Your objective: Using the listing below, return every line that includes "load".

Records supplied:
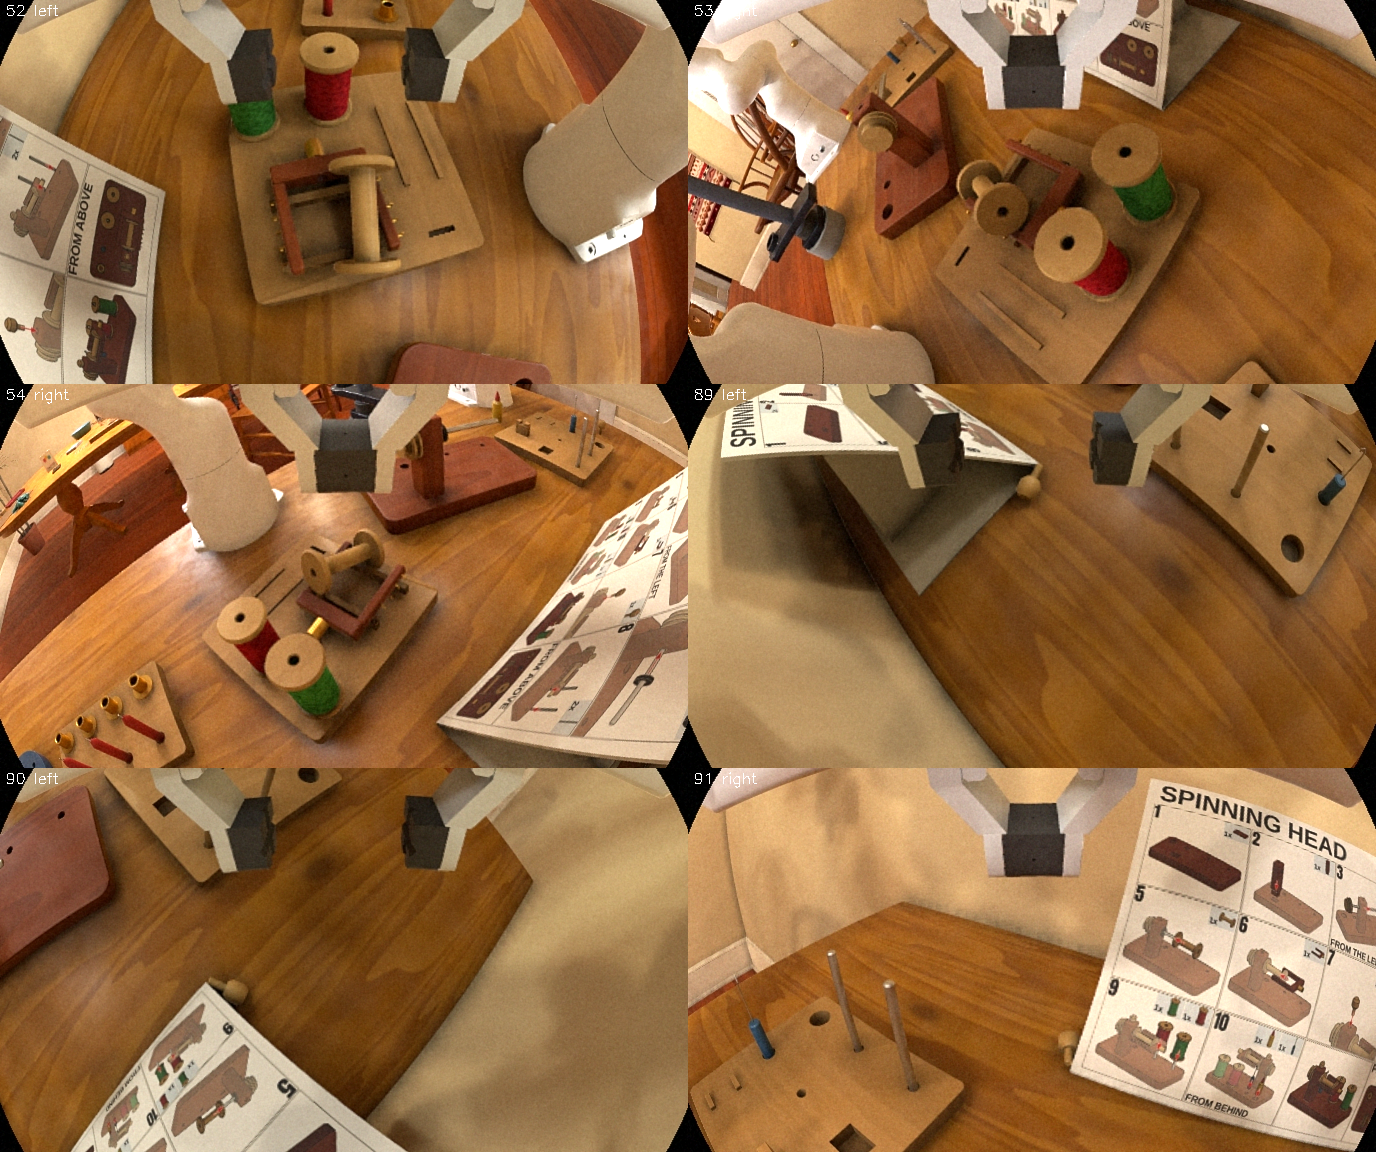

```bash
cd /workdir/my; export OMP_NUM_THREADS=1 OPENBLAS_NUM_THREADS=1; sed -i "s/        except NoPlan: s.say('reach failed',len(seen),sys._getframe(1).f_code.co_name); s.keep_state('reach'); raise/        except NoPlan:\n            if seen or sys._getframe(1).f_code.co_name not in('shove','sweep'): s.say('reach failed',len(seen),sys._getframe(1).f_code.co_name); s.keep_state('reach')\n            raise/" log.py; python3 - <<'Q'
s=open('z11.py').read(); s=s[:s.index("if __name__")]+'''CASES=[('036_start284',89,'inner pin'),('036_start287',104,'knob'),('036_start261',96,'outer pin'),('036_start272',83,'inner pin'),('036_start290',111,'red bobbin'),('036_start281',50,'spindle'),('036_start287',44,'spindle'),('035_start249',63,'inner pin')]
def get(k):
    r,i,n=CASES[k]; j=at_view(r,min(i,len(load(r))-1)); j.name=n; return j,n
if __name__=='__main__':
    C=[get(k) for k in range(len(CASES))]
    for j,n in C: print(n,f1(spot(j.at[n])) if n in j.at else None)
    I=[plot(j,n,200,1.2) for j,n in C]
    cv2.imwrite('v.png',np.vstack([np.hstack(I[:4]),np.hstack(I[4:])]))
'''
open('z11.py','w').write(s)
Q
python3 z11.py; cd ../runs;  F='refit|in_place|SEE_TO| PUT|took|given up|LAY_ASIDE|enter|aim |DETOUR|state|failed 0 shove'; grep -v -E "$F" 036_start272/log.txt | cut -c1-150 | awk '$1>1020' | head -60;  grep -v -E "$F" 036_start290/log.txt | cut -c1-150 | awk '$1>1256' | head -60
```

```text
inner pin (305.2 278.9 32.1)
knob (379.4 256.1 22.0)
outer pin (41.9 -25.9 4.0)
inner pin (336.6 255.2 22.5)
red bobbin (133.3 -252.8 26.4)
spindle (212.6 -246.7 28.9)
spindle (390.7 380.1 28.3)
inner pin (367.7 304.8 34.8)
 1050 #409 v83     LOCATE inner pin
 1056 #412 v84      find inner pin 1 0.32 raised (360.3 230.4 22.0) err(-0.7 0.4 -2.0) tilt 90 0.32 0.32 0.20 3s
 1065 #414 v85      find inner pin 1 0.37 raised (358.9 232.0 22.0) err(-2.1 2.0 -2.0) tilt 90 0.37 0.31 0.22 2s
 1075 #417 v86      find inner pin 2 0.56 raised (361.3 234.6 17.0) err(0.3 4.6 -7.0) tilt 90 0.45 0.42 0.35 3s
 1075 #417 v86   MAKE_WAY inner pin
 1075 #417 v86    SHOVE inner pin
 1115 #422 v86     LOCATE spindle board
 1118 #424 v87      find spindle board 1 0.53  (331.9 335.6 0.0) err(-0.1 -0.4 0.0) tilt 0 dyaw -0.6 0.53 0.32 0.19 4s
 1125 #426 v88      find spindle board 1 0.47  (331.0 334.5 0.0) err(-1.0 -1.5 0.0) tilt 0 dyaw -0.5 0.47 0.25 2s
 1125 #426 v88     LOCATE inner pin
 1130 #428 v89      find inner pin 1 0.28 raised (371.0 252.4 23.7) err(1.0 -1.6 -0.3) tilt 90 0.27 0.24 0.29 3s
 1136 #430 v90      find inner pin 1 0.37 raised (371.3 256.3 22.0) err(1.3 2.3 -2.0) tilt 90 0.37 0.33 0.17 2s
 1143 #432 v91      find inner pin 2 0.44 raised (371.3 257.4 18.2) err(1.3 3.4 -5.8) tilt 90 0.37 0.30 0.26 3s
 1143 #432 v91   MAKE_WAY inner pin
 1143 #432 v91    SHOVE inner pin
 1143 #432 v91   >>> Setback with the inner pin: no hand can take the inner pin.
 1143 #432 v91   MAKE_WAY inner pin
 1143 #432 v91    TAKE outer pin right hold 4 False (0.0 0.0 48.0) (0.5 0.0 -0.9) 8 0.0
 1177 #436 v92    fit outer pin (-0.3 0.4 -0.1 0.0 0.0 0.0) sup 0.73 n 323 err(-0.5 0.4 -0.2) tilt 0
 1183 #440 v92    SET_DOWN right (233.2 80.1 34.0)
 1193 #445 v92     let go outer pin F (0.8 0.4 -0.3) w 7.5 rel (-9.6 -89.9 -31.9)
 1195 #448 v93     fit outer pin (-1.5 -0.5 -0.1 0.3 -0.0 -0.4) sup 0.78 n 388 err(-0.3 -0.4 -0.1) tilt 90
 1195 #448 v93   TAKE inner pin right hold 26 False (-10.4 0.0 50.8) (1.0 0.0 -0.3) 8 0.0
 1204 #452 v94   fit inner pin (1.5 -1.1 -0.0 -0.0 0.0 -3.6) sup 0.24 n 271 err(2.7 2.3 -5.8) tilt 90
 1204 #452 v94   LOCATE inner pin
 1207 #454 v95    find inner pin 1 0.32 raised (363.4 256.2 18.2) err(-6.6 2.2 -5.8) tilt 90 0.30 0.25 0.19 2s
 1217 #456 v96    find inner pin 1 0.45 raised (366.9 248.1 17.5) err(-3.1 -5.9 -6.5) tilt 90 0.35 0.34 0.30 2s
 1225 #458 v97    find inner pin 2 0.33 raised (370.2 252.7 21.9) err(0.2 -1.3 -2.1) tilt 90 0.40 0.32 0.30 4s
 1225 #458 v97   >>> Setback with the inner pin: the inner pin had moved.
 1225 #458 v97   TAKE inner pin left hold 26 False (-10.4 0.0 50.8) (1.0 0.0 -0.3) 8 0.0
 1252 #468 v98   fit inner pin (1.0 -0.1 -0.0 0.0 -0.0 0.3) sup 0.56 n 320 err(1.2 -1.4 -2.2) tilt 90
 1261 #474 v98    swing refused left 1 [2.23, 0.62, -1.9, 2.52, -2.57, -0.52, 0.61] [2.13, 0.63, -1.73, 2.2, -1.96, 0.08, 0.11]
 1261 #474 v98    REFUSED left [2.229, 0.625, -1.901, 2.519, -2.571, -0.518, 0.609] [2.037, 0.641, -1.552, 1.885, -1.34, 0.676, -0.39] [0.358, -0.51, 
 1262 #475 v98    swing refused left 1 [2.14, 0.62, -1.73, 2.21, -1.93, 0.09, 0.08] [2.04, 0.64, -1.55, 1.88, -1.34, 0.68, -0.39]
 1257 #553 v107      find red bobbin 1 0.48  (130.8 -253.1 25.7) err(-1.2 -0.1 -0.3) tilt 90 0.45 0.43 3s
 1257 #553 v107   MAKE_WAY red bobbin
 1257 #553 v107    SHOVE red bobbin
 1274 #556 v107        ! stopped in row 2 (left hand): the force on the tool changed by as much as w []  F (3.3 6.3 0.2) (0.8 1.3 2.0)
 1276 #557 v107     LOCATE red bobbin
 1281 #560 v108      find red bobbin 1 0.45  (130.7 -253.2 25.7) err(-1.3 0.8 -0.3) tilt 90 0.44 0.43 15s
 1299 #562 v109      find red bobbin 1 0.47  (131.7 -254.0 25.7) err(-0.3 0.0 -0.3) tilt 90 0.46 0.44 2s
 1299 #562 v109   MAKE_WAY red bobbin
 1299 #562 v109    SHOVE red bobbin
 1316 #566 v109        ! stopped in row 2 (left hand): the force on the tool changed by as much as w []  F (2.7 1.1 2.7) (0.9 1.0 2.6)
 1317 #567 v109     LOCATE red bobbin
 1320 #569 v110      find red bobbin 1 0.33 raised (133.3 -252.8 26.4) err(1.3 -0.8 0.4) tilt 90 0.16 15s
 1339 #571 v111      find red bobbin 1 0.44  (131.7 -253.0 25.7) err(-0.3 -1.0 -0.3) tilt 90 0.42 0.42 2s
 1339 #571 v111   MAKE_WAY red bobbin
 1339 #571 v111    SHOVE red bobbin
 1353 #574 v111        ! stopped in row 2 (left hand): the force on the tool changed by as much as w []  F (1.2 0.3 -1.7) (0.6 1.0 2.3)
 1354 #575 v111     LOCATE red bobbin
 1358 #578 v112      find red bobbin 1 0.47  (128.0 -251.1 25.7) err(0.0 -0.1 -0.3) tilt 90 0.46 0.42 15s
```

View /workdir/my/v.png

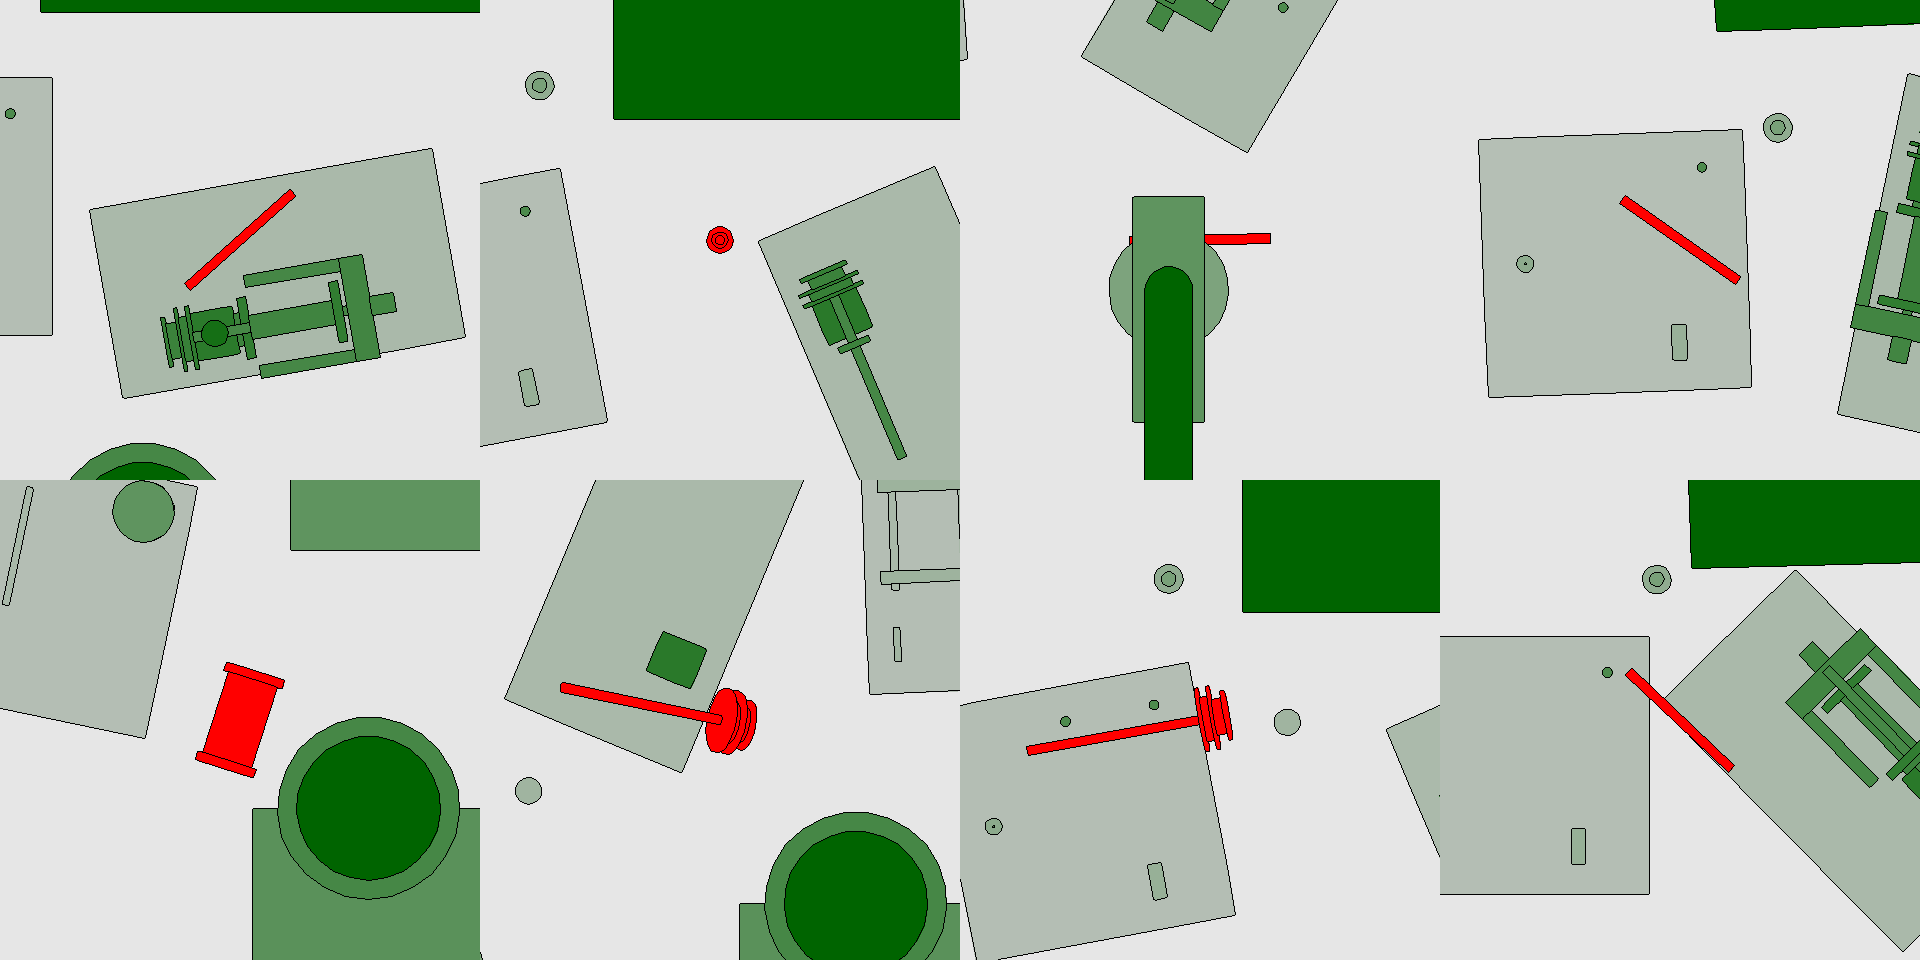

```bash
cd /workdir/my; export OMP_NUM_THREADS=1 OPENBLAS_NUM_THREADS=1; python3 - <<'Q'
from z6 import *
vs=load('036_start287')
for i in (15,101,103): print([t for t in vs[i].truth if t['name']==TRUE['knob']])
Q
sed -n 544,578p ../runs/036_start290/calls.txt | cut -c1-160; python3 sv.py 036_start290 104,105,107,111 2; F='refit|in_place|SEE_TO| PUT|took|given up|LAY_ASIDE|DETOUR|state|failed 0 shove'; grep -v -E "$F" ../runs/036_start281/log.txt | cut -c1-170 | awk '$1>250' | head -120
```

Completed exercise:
    r,i,n=CASES[k]; j=at_view(r,min(i,len(load(r))-1)); j.name=n; return j,n
vs=load('036_start287')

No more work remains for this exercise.